- Origin: New York City, U.S.
- Genres: Ambient, experimental, free improvisation
- Years active: 1995–2007
- Label: Tzadik
- Members: Fred Frith Kato Hideki Ikue Mori
- Past members: James Plotkin

= Death Ambient =

American experimental and ambient music trio

Death Ambient is an American experimental and ambient music trio comprising Kato Hideki (bass guitar), Ikue Mori (drum machines), and Fred Frith (guitar). The group was formed by Kato and Mori in 1995 and recorded three albums: Death Ambient (1995) Synaesthesia (1999), Drunken Forest (2007) with guest Jim Pugliese (percussion).

==Background==
Kato Hideki, a Japanese bass guitarist and founding member of Ground Zero, moved to New York City in 1992. He began working with Christian Marclay, Marc Ribot, and John Zorn. In 1995, he began collaborating with Ikue Mori, who had been the drummer for DNA. After DNA disbanded, Mori experimented with modified drum machines to play samples of music, before shifting entirely to laptop computer-based music creation. Mori and Kato invited guitarist Fred Frith to the join the group. A founding member of Henry Cow, Frith had lived in New York City for fourteen years and collaborated with many experimental music musicians. According to Mori, the aim of Death Ambient was "to create sounds and texture extravaganza."
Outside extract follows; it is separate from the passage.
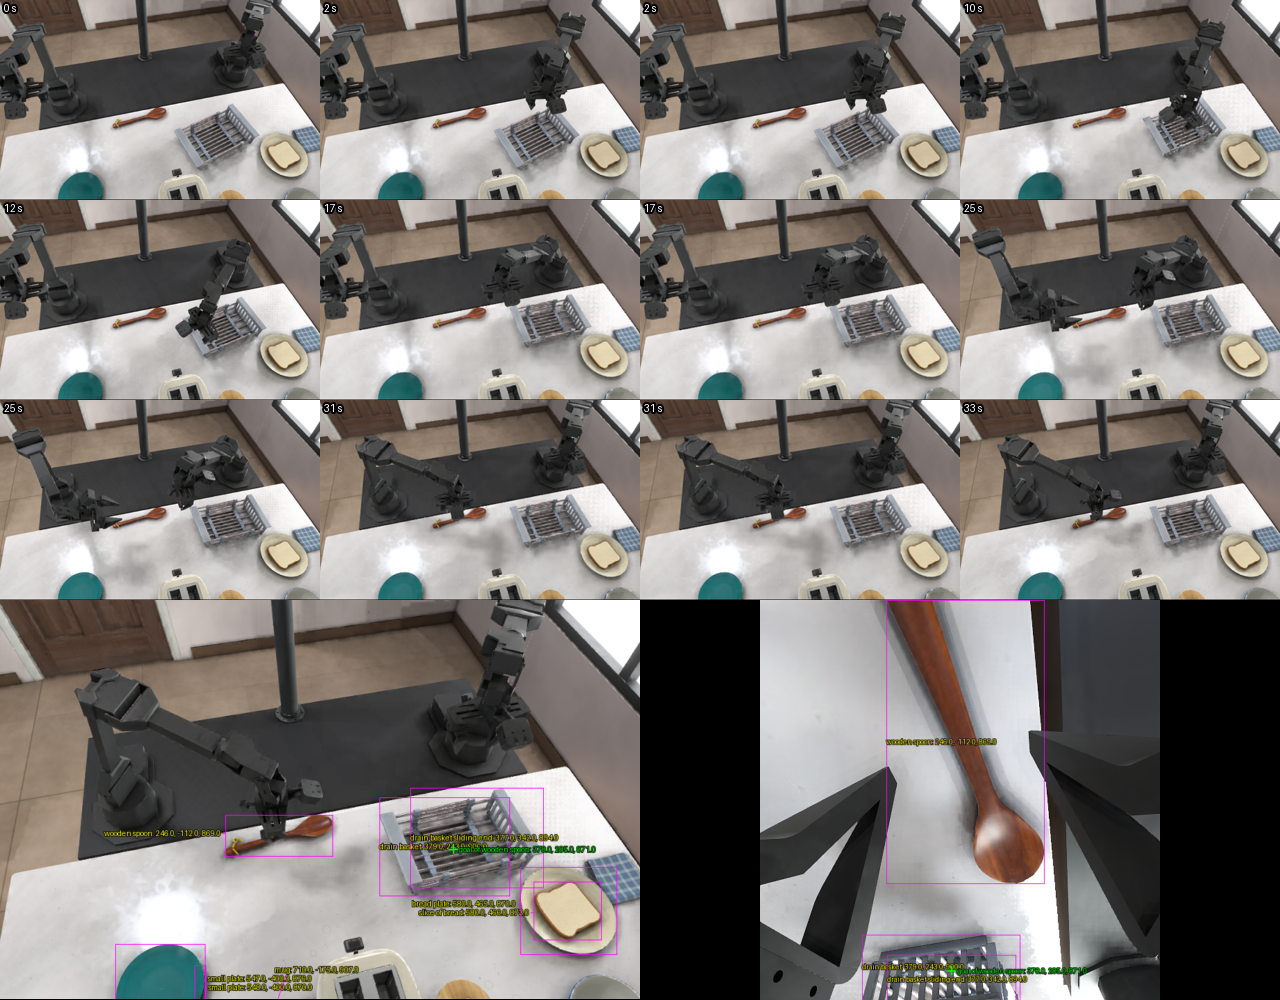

Death Ambient recorded their first album, Death Ambient at Green Point Studio in Brooklyn in 1995. The ambient music was a collection of improvised pieces that included Mori's drum machine generated sound samples. The album was released the same year in the New Japan series on John Zorn's Tzadik record label.

In 1997 American guitarist James Plotkin temporarily replaced Frith for a UK tour that included concerts in London and Stirling. The London concert was broadcast on BBC Radio 3's show, Mixing It. Frith rejoined Death Ambient in 1998 and the trio gave a concert in Halle, Germany. It was the first time the original trio had performed together as a group outside the recording studio. In June 1999 they returned to New York City to record their second album, Synaesthesia, using material from the concert in Germany. It was also released on Tzadik Records in 1999.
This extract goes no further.